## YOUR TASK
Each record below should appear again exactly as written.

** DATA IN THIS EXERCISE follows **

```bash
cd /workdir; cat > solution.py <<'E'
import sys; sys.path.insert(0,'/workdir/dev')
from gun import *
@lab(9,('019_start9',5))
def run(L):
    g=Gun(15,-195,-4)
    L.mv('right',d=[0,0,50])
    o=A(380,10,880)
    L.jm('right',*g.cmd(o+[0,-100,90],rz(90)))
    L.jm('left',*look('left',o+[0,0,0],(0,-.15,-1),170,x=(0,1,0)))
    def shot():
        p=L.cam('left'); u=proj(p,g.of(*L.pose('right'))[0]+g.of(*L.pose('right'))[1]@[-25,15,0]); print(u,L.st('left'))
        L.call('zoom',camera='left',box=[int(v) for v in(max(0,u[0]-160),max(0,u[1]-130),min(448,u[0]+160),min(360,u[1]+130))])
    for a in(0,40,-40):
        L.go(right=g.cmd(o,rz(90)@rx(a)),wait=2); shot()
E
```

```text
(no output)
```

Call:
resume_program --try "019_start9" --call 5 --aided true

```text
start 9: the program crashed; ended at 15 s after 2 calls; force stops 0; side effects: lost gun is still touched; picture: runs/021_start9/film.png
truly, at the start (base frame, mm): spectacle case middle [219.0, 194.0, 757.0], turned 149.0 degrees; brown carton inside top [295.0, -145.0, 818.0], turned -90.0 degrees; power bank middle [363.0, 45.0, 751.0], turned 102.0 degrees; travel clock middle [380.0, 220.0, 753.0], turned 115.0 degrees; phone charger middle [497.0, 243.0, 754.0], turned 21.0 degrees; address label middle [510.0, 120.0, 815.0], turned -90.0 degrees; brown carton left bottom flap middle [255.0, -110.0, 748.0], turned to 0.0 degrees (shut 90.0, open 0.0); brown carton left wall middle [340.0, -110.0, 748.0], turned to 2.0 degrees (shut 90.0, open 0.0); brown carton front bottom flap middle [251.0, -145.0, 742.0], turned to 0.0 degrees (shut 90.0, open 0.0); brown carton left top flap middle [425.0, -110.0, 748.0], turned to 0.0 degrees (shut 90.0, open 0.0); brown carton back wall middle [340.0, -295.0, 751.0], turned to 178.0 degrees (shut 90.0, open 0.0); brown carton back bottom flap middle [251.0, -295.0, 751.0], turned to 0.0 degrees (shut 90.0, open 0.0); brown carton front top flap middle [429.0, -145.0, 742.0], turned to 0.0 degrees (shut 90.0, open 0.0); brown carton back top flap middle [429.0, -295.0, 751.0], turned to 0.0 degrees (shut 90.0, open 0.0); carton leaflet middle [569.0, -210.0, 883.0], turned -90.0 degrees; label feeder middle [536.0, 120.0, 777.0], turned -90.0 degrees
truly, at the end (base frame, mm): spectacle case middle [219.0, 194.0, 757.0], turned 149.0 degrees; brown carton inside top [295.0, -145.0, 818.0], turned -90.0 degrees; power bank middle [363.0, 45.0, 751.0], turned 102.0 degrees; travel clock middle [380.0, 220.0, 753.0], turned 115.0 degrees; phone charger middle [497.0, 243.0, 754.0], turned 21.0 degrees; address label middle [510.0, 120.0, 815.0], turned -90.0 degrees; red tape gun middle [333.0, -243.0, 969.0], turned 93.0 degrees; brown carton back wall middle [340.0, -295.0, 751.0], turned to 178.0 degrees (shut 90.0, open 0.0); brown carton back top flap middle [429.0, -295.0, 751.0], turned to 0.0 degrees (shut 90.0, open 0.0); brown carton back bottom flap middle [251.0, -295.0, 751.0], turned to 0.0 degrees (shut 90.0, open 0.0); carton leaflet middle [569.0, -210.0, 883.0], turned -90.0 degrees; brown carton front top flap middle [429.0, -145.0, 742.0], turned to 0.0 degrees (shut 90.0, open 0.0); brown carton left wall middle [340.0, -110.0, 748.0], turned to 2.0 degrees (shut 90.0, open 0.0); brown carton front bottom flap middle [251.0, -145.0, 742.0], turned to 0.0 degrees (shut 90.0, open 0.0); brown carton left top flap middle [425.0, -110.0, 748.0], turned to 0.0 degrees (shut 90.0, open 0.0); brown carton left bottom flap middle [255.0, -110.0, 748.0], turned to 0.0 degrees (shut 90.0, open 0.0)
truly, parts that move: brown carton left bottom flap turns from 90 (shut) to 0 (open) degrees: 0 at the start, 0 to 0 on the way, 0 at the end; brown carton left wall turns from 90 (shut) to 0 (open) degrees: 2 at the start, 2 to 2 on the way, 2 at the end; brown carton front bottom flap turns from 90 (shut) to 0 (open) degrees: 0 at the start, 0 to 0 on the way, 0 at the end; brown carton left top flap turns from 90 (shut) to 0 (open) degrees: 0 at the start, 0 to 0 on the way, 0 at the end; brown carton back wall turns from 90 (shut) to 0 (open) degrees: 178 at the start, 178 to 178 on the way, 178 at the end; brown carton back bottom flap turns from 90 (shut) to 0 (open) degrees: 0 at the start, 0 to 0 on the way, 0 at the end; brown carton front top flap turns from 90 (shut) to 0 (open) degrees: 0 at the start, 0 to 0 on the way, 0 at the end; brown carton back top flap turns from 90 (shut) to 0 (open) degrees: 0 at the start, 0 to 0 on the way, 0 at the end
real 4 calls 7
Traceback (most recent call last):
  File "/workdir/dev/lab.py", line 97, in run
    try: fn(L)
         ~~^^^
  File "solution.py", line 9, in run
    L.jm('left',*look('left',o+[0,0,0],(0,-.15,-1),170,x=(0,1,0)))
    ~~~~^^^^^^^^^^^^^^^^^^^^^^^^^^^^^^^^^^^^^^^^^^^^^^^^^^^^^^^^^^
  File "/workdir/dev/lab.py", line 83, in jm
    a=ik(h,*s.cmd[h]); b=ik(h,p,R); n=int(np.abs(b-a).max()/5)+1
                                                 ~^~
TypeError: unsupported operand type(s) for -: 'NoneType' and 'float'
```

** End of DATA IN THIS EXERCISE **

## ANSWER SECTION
```bash
cd /workdir; cat > solution.py <<'E'
import sys; sys.path.insert(0,'/workdir/dev')
from gun import *
@lab(9,('019_start9',5))
def run(L):
    g=Gun(15,-195,-4)
    L.mv('right',d=[0,0,50])
    o=A(380,10,880)
    L.jm('right',*g.cmd(o+[0,-100,90],rz(90)))
    L.jm('left',*look('left',o+[0,0,0],(0,-.15,-1),170,x=(0,1,0)))
    def shot():
        p=L.cam('left'); u=proj(p,g.of(*L.pose('right'))[0]+g.of(*L.pose('right'))[1]@[-25,15,0]); print(u,L.st('left'))
        L.call('zoom',camera='left',box=[int(v) for v in(max(0,u[0]-160),max(0,u[1]-130),min(448,u[0]+160),min(360,u[1]+130))])
    for a in(0,40,-40):
        L.go(right=g.cmd(o,rz(90)@rx(a)),wait=2); shot()
E
```

```text
(no output)
```

Call:
resume_program --try "019_start9" --call 5 --aided true

```text
start 9: the program crashed; ended at 15 s after 2 calls; force stops 0; side effects: lost gun is still touched; picture: runs/021_start9/film.png
truly, at the start (base frame, mm): spectacle case middle [219.0, 194.0, 757.0], turned 149.0 degrees; brown carton inside top [295.0, -145.0, 818.0], turned -90.0 degrees; power bank middle [363.0, 45.0, 751.0], turned 102.0 degrees; travel clock middle [380.0, 220.0, 753.0], turned 115.0 degrees; phone charger middle [497.0, 243.0, 754.0], turned 21.0 degrees; address label middle [510.0, 120.0, 815.0], turned -90.0 degrees; brown carton left bottom flap middle [255.0, -110.0, 748.0], turned to 0.0 degrees (shut 90.0, open 0.0); brown carton left wall middle [340.0, -110.0, 748.0], turned to 2.0 degrees (shut 90.0, open 0.0); brown carton front bottom flap middle [251.0, -145.0, 742.0], turned to 0.0 degrees (shut 90.0, open 0.0); brown carton left top flap middle [425.0, -110.0, 748.0], turned to 0.0 degrees (shut 90.0, open 0.0); brown carton back wall middle [340.0, -295.0, 751.0], turned to 178.0 degrees (shut 90.0, open 0.0); brown carton back bottom flap middle [251.0, -295.0, 751.0], turned to 0.0 degrees (shut 90.0, open 0.0); brown carton front top flap middle [429.0, -145.0, 742.0], turned to 0.0 degrees (shut 90.0, open 0.0); brown carton back top flap middle [429.0, -295.0, 751.0], turned to 0.0 degrees (shut 90.0, open 0.0); carton leaflet middle [569.0, -210.0, 883.0], turned -90.0 degrees; label feeder middle [536.0, 120.0, 777.0], turned -90.0 degrees
truly, at the end (base frame, mm): spectacle case middle [219.0, 194.0, 757.0], turned 149.0 degrees; brown carton inside top [295.0, -145.0, 818.0], turned -90.0 degrees; power bank middle [363.0, 45.0, 751.0], turned 102.0 degrees; travel clock middle [380.0, 220.0, 753.0], turned 115.0 degrees; phone charger middle [497.0, 243.0, 754.0], turned 21.0 degrees; address label middle [510.0, 120.0, 815.0], turned -90.0 degrees; red tape gun middle [333.0, -243.0, 969.0], turned 93.0 degrees; brown carton back wall middle [340.0, -295.0, 751.0], turned to 178.0 degrees (shut 90.0, open 0.0); brown carton back top flap middle [429.0, -295.0, 751.0], turned to 0.0 degrees (shut 90.0, open 0.0); brown carton back bottom flap middle [251.0, -295.0, 751.0], turned to 0.0 degrees (shut 90.0, open 0.0); carton leaflet middle [569.0, -210.0, 883.0], turned -90.0 degrees; brown carton front top flap middle [429.0, -145.0, 742.0], turned to 0.0 degrees (shut 90.0, open 0.0); brown carton left wall middle [340.0, -110.0, 748.0], turned to 2.0 degrees (shut 90.0, open 0.0); brown carton front bottom flap middle [251.0, -145.0, 742.0], turned to 0.0 degrees (shut 90.0, open 0.0); brown carton left top flap middle [425.0, -110.0, 748.0], turned to 0.0 degrees (shut 90.0, open 0.0); brown carton left bottom flap middle [255.0, -110.0, 748.0], turned to 0.0 degrees (shut 90.0, open 0.0)
truly, parts that move: brown carton left bottom flap turns from 90 (shut) to 0 (open) degrees: 0 at the start, 0 to 0 on the way, 0 at the end; brown carton left wall turns from 90 (shut) to 0 (open) degrees: 2 at the start, 2 to 2 on the way, 2 at the end; brown carton front bottom flap turns from 90 (shut) to 0 (open) degrees: 0 at the start, 0 to 0 on the way, 0 at the end; brown carton left top flap turns from 90 (shut) to 0 (open) degrees: 0 at the start, 0 to 0 on the way, 0 at the end; brown carton back wall turns from 90 (shut) to 0 (open) degrees: 178 at the start, 178 to 178 on the way, 178 at the end; brown carton back bottom flap turns from 90 (shut) to 0 (open) degrees: 0 at the start, 0 to 0 on the way, 0 at the end; brown carton front top flap turns from 90 (shut) to 0 (open) degrees: 0 at the start, 0 to 0 on the way, 0 at the end; brown carton back top flap turns from 90 (shut) to 0 (open) degrees: 0 at the start, 0 to 0 on the way, 0 at the end
real 4 calls 7
Traceback (most recent call last):
  File "/workdir/dev/lab.py", line 97, in run
    try: fn(L)
         ~~^^^
  File "solution.py", line 9, in run
    L.jm('left',*look('left',o+[0,0,0],(0,-.15,-1),170,x=(0,1,0)))
    ~~~~^^^^^^^^^^^^^^^^^^^^^^^^^^^^^^^^^^^^^^^^^^^^^^^^^^^^^^^^^^
  File "/workdir/dev/lab.py", line 83, in jm
    a=ik(h,*s.cmd[h]); b=ik(h,p,R); n=int(np.abs(b-a).max()/5)+1
                                                 ~^~
TypeError: unsupported operand type(s) for -: 'NoneType' and 'float'
```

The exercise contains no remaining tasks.